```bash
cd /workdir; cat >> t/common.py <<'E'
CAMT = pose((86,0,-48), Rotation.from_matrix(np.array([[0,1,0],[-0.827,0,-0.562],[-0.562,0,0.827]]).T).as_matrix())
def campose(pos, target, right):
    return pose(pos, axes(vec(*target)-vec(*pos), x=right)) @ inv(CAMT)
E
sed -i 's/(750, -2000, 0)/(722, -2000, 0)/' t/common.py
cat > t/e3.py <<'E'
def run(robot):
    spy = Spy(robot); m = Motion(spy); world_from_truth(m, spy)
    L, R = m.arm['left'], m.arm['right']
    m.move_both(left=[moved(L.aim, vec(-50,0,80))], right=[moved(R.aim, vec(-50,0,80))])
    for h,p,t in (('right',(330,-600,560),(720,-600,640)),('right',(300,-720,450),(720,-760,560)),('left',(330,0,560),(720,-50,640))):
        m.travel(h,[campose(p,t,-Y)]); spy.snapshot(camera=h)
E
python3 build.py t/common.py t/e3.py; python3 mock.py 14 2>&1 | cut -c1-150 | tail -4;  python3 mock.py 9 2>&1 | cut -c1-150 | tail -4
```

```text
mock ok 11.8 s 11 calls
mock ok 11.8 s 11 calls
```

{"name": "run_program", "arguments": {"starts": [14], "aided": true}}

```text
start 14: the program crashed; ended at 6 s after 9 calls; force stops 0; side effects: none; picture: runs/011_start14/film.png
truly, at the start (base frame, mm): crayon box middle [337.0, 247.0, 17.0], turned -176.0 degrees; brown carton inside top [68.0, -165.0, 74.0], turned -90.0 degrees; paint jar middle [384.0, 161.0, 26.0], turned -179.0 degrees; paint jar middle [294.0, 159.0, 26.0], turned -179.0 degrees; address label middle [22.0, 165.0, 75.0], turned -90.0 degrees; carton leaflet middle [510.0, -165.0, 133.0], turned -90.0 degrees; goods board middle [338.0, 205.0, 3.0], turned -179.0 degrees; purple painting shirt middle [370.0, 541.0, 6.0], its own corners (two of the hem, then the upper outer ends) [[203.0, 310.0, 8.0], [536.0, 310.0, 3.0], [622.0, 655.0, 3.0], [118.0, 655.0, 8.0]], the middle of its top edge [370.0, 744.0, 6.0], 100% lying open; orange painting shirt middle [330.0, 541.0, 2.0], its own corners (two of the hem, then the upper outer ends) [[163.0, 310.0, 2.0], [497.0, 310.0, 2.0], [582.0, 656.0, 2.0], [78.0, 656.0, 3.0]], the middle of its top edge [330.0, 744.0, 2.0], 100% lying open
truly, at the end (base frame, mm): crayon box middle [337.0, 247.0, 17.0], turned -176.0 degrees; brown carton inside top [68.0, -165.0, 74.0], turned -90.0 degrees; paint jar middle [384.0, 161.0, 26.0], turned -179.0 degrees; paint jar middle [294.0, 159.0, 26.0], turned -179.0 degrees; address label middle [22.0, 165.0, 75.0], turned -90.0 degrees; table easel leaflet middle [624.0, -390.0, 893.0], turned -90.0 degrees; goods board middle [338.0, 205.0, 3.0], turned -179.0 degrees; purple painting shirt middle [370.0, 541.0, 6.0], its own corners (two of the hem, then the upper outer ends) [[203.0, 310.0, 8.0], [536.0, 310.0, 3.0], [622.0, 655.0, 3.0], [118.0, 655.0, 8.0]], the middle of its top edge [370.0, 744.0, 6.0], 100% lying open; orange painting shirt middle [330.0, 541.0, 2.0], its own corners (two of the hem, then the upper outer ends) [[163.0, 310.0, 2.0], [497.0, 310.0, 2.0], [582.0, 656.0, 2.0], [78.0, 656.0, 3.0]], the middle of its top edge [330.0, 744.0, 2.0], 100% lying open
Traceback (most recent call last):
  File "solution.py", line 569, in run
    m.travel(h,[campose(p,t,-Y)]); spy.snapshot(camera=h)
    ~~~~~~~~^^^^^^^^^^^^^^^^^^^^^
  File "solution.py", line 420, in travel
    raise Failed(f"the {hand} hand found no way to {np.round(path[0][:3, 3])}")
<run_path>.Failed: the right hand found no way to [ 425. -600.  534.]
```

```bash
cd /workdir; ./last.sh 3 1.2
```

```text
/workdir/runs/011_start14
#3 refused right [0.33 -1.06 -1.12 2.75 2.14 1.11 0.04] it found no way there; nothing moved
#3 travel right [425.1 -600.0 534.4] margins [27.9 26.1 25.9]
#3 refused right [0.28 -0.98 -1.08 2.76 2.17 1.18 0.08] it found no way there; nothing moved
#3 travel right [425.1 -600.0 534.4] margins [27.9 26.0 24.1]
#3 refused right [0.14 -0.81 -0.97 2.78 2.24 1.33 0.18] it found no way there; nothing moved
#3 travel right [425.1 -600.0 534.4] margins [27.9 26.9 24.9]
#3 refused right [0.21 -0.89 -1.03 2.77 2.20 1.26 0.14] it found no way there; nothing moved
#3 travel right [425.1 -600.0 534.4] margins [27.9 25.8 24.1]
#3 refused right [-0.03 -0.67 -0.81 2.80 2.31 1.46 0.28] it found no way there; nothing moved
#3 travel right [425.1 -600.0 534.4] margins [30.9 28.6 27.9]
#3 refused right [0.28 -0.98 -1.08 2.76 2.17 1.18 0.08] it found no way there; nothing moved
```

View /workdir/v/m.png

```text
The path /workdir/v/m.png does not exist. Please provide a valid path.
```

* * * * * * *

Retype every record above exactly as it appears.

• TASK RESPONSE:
```bash
cd /workdir; cat >> t/common.py <<'E'
CAMT = pose((86,0,-48), Rotation.from_matrix(np.array([[0,1,0],[-0.827,0,-0.562],[-0.562,0,0.827]]).T).as_matrix())
def campose(pos, target, right):
    return pose(pos, axes(vec(*target)-vec(*pos), x=right)) @ inv(CAMT)
E
sed -i 's/(750, -2000, 0)/(722, -2000, 0)/' t/common.py
cat > t/e3.py <<'E'
def run(robot):
    spy = Spy(robot); m = Motion(spy); world_from_truth(m, spy)
    L, R = m.arm['left'], m.arm['right']
    m.move_both(left=[moved(L.aim, vec(-50,0,80))], right=[moved(R.aim, vec(-50,0,80))])
    for h,p,t in (('right',(330,-600,560),(720,-600,640)),('right',(300,-720,450),(720,-760,560)),('left',(330,0,560),(720,-50,640))):
        m.travel(h,[campose(p,t,-Y)]); spy.snapshot(camera=h)
E
python3 build.py t/common.py t/e3.py; python3 mock.py 14 2>&1 | cut -c1-150 | tail -4;  python3 mock.py 9 2>&1 | cut -c1-150 | tail -4
```

```text
mock ok 11.8 s 11 calls
mock ok 11.8 s 11 calls
```

{"name": "run_program", "arguments": {"starts": [14], "aided": true}}

```text
start 14: the program crashed; ended at 6 s after 9 calls; force stops 0; side effects: none; picture: runs/011_start14/film.png
truly, at the start (base frame, mm): crayon box middle [337.0, 247.0, 17.0], turned -176.0 degrees; brown carton inside top [68.0, -165.0, 74.0], turned -90.0 degrees; paint jar middle [384.0, 161.0, 26.0], turned -179.0 degrees; paint jar middle [294.0, 159.0, 26.0], turned -179.0 degrees; address label middle [22.0, 165.0, 75.0], turned -90.0 degrees; carton leaflet middle [510.0, -165.0, 133.0], turned -90.0 degrees; goods board middle [338.0, 205.0, 3.0], turned -179.0 degrees; purple painting shirt middle [370.0, 541.0, 6.0], its own corners (two of the hem, then the upper outer ends) [[203.0, 310.0, 8.0], [536.0, 310.0, 3.0], [622.0, 655.0, 3.0], [118.0, 655.0, 8.0]], the middle of its top edge [370.0, 744.0, 6.0], 100% lying open; orange painting shirt middle [330.0, 541.0, 2.0], its own corners (two of the hem, then the upper outer ends) [[163.0, 310.0, 2.0], [497.0, 310.0, 2.0], [582.0, 656.0, 2.0], [78.0, 656.0, 3.0]], the middle of its top edge [330.0, 744.0, 2.0], 100% lying open
truly, at the end (base frame, mm): crayon box middle [337.0, 247.0, 17.0], turned -176.0 degrees; brown carton inside top [68.0, -165.0, 74.0], turned -90.0 degrees; paint jar middle [384.0, 161.0, 26.0], turned -179.0 degrees; paint jar middle [294.0, 159.0, 26.0], turned -179.0 degrees; address label middle [22.0, 165.0, 75.0], turned -90.0 degrees; table easel leaflet middle [624.0, -390.0, 893.0], turned -90.0 degrees; goods board middle [338.0, 205.0, 3.0], turned -179.0 degrees; purple painting shirt middle [370.0, 541.0, 6.0], its own corners (two of the hem, then the upper outer ends) [[203.0, 310.0, 8.0], [536.0, 310.0, 3.0], [622.0, 655.0, 3.0], [118.0, 655.0, 8.0]], the middle of its top edge [370.0, 744.0, 6.0], 100% lying open; orange painting shirt middle [330.0, 541.0, 2.0], its own corners (two of the hem, then the upper outer ends) [[163.0, 310.0, 2.0], [497.0, 310.0, 2.0], [582.0, 656.0, 2.0], [78.0, 656.0, 3.0]], the middle of its top edge [330.0, 744.0, 2.0], 100% lying open
Traceback (most recent call last):
  File "solution.py", line 569, in run
    m.travel(h,[campose(p,t,-Y)]); spy.snapshot(camera=h)
    ~~~~~~~~^^^^^^^^^^^^^^^^^^^^^
  File "solution.py", line 420, in travel
    raise Failed(f"the {hand} hand found no way to {np.round(path[0][:3, 3])}")
<run_path>.Failed: the right hand found no way to [ 425. -600.  534.]
```

```bash
cd /workdir; ./last.sh 3 1.2
```

```text
/workdir/runs/011_start14
#3 refused right [0.33 -1.06 -1.12 2.75 2.14 1.11 0.04] it found no way there; nothing moved
#3 travel right [425.1 -600.0 534.4] margins [27.9 26.1 25.9]
#3 refused right [0.28 -0.98 -1.08 2.76 2.17 1.18 0.08] it found no way there; nothing moved
#3 travel right [425.1 -600.0 534.4] margins [27.9 26.0 24.1]
#3 refused right [0.14 -0.81 -0.97 2.78 2.24 1.33 0.18] it found no way there; nothing moved
#3 travel right [425.1 -600.0 534.4] margins [27.9 26.9 24.9]
#3 refused right [0.21 -0.89 -1.03 2.77 2.20 1.26 0.14] it found no way there; nothing moved
#3 travel right [425.1 -600.0 534.4] margins [27.9 25.8 24.1]
#3 refused right [-0.03 -0.67 -0.81 2.80 2.31 1.46 0.28] it found no way there; nothing moved
#3 travel right [425.1 -600.0 534.4] margins [30.9 28.6 27.9]
#3 refused right [0.28 -0.98 -1.08 2.76 2.17 1.18 0.08] it found no way there; nothing moved
```

View /workdir/v/m.png

```text
The path /workdir/v/m.png does not exist. Please provide a valid path.
```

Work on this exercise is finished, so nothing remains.